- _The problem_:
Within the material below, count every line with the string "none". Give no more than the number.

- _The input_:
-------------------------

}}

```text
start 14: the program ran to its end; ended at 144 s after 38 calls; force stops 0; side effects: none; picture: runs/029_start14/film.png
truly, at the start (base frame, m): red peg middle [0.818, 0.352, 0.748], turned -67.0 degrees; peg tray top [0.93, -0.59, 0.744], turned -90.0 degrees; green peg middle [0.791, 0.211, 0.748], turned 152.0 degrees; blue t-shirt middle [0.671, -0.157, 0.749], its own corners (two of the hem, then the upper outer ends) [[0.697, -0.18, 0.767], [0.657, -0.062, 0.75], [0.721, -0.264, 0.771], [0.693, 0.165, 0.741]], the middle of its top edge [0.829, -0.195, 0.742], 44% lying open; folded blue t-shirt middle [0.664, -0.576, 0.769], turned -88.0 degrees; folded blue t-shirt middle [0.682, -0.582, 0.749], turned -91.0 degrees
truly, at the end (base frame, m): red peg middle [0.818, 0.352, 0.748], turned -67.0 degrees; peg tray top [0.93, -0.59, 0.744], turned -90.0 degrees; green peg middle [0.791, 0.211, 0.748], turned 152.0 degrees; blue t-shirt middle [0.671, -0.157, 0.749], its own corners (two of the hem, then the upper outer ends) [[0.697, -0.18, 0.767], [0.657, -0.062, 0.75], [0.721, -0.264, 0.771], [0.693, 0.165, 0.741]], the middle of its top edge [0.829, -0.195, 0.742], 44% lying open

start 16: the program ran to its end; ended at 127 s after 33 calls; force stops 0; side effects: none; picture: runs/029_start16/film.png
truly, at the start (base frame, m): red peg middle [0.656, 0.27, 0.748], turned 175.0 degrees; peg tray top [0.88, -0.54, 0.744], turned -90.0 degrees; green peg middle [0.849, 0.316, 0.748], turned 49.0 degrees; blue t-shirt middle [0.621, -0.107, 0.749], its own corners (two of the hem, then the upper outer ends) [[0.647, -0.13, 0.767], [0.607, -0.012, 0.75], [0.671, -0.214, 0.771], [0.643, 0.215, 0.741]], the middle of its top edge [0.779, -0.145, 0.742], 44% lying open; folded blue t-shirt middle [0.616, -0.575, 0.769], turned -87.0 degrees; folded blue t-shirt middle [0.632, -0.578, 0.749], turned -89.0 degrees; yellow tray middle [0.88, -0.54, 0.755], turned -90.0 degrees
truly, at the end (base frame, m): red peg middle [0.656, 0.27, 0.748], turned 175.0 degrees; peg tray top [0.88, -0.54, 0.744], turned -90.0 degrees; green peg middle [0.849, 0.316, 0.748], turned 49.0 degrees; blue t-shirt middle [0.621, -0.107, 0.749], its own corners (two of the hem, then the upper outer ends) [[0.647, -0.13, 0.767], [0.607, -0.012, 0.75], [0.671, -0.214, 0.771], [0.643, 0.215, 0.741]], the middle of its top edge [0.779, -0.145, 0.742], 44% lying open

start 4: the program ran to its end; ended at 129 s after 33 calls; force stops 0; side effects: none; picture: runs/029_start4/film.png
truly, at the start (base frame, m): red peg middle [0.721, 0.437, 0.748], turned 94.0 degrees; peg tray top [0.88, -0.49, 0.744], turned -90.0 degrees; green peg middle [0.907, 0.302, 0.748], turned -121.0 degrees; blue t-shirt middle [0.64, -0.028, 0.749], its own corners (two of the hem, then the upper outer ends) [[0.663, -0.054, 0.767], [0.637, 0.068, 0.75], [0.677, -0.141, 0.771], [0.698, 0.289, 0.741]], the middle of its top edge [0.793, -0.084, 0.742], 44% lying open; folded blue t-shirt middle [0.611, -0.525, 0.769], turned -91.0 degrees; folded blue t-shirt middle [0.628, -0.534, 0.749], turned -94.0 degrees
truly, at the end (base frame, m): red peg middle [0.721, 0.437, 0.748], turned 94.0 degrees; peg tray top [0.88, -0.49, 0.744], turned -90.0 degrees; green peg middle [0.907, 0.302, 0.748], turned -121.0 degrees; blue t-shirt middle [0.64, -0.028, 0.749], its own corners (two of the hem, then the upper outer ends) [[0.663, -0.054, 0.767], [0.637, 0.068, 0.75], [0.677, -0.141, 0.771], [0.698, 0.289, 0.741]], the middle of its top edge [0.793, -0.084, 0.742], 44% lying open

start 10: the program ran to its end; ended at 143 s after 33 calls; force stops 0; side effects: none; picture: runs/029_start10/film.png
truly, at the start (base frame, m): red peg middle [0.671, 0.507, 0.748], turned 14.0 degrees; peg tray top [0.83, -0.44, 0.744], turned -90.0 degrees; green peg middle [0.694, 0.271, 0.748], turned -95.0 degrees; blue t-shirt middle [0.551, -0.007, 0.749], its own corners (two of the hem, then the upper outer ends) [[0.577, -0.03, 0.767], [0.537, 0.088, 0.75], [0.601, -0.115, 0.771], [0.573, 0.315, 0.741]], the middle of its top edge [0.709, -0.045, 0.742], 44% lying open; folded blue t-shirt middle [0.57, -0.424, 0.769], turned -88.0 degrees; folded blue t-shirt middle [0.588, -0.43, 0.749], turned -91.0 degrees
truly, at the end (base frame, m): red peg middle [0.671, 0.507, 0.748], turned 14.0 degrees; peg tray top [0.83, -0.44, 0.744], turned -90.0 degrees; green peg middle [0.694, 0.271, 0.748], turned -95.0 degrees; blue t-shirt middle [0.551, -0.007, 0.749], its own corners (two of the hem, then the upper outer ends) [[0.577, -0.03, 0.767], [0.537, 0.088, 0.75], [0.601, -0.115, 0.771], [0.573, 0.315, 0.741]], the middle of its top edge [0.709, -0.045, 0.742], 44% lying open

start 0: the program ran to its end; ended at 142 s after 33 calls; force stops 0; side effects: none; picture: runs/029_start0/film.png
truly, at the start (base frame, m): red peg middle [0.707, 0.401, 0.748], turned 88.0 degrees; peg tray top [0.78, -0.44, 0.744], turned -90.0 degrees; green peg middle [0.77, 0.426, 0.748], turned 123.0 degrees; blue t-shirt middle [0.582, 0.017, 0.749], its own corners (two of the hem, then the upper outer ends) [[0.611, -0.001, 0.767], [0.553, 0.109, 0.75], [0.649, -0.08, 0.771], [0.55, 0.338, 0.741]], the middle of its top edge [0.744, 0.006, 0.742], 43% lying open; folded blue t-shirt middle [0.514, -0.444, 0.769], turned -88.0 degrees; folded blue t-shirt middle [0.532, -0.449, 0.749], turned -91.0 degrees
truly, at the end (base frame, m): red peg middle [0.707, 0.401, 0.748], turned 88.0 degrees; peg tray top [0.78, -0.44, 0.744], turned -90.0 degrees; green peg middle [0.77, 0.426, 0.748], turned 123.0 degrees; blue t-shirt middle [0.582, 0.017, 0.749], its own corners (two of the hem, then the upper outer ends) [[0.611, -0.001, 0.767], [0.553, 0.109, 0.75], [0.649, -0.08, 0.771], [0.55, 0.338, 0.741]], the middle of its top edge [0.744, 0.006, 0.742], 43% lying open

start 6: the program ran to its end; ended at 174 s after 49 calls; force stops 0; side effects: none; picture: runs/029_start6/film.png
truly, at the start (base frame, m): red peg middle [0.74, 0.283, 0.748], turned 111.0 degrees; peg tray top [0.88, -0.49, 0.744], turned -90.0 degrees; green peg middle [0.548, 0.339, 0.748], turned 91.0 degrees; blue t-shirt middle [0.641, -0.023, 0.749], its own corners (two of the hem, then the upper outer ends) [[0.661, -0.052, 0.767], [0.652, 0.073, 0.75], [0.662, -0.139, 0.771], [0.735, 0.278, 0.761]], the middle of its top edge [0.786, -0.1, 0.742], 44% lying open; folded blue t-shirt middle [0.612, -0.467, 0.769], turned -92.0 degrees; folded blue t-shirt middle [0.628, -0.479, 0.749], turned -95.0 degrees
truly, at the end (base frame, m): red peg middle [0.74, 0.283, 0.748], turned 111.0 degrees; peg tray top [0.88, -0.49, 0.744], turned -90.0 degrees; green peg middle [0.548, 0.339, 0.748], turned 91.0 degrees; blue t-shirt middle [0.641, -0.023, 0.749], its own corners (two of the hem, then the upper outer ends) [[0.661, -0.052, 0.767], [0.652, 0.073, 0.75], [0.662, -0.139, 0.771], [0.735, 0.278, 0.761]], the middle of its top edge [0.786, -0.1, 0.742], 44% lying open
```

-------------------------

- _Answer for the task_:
6